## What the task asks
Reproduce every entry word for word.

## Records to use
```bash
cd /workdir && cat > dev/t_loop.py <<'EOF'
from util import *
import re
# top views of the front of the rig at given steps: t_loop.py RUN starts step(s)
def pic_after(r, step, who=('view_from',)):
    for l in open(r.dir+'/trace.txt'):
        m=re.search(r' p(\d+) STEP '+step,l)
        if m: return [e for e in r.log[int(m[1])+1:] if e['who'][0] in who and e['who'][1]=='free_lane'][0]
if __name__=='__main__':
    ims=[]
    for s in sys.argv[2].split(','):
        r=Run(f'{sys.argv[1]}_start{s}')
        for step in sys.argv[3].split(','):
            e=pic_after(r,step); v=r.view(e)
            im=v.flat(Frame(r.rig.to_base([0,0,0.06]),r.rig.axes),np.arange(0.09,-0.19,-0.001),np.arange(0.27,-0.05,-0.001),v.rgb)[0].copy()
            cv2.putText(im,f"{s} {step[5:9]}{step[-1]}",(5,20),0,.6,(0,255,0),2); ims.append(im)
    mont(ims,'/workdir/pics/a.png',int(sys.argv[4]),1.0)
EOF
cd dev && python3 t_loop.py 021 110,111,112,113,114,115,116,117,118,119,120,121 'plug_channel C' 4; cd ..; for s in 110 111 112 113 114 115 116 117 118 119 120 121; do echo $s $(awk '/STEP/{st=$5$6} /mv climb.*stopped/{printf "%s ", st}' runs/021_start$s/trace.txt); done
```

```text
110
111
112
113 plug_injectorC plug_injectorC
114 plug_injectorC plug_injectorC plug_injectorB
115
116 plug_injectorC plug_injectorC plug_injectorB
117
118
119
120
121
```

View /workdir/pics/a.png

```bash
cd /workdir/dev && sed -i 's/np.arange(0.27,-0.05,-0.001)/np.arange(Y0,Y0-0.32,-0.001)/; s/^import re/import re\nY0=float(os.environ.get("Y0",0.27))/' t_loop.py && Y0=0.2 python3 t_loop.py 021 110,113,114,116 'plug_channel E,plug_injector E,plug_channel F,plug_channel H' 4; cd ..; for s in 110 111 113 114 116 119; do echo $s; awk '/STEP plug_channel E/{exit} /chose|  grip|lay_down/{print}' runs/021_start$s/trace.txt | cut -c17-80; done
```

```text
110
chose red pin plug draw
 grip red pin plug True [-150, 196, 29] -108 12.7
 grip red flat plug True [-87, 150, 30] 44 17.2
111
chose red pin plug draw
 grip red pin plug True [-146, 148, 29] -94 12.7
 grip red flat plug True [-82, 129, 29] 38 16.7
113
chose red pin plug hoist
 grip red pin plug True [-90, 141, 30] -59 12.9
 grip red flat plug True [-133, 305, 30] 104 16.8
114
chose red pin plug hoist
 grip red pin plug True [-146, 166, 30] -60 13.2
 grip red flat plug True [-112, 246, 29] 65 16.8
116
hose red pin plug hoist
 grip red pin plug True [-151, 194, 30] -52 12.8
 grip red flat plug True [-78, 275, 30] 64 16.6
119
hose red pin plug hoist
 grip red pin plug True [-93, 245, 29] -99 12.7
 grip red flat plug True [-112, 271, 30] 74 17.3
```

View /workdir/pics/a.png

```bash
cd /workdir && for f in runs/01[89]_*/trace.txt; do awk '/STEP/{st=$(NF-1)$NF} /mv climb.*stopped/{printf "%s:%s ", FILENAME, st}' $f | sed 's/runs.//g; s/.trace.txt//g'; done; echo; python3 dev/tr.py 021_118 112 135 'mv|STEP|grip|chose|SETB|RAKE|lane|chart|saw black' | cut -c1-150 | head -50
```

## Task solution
```bash
cd /workdir && cat > dev/t_loop.py <<'EOF'
from util import *
import re
# top views of the front of the rig at given steps: t_loop.py RUN starts step(s)
def pic_after(r, step, who=('view_from',)):
    for l in open(r.dir+'/trace.txt'):
        m=re.search(r' p(\d+) STEP '+step,l)
        if m: return [e for e in r.log[int(m[1])+1:] if e['who'][0] in who and e['who'][1]=='free_lane'][0]
if __name__=='__main__':
    ims=[]
    for s in sys.argv[2].split(','):
        r=Run(f'{sys.argv[1]}_start{s}')
        for step in sys.argv[3].split(','):
            e=pic_after(r,step); v=r.view(e)
            im=v.flat(Frame(r.rig.to_base([0,0,0.06]),r.rig.axes),np.arange(0.09,-0.19,-0.001),np.arange(0.27,-0.05,-0.001),v.rgb)[0].copy()
            cv2.putText(im,f"{s} {step[5:9]}{step[-1]}",(5,20),0,.6,(0,255,0),2); ims.append(im)
    mont(ims,'/workdir/pics/a.png',int(sys.argv[4]),1.0)
EOF
cd dev && python3 t_loop.py 021 110,111,112,113,114,115,116,117,118,119,120,121 'plug_channel C' 4; cd ..; for s in 110 111 112 113 114 115 116 117 118 119 120 121; do echo $s $(awk '/STEP/{st=$5$6} /mv climb.*stopped/{printf "%s ", st}' runs/021_start$s/trace.txt); done
```

```text
110
111
112
113 plug_injectorC plug_injectorC
114 plug_injectorC plug_injectorC plug_injectorB
115
116 plug_injectorC plug_injectorC plug_injectorB
117
118
119
120
121
```

View /workdir/pics/a.png

```bash
cd /workdir/dev && sed -i 's/np.arange(0.27,-0.05,-0.001)/np.arange(Y0,Y0-0.32,-0.001)/; s/^import re/import re\nY0=float(os.environ.get("Y0",0.27))/' t_loop.py && Y0=0.2 python3 t_loop.py 021 110,113,114,116 'plug_channel E,plug_injector E,plug_channel F,plug_channel H' 4; cd ..; for s in 110 111 113 114 116 119; do echo $s; awk '/STEP plug_channel E/{exit} /chose|  grip|lay_down/{print}' runs/021_start$s/trace.txt | cut -c17-80; done
```

```text
110
chose red pin plug draw
 grip red pin plug True [-150, 196, 29] -108 12.7
 grip red flat plug True [-87, 150, 30] 44 17.2
111
chose red pin plug draw
 grip red pin plug True [-146, 148, 29] -94 12.7
 grip red flat plug True [-82, 129, 29] 38 16.7
113
chose red pin plug hoist
 grip red pin plug True [-90, 141, 30] -59 12.9
 grip red flat plug True [-133, 305, 30] 104 16.8
114
chose red pin plug hoist
 grip red pin plug True [-146, 166, 30] -60 13.2
 grip red flat plug True [-112, 246, 29] 65 16.8
116
hose red pin plug hoist
 grip red pin plug True [-151, 194, 30] -52 12.8
 grip red flat plug True [-78, 275, 30] 64 16.6
119
hose red pin plug hoist
 grip red pin plug True [-93, 245, 29] -99 12.7
 grip red flat plug True [-112, 271, 30] 74 17.3
```

View /workdir/pics/a.png

```bash
cd /workdir && for f in runs/01[89]_*/trace.txt; do awk '/STEP/{st=$(NF-1)$NF} /mv climb.*stopped/{printf "%s:%s ", FILENAME, st}' $f | sed 's/runs.//g; s/.trace.txt//g'; done; echo; python3 dev/tr.py 021_118 112 135 'mv|STEP|grip|chose|SETB|RAKE|lane|chart|saw black' | cut -c1-150 | head -50
```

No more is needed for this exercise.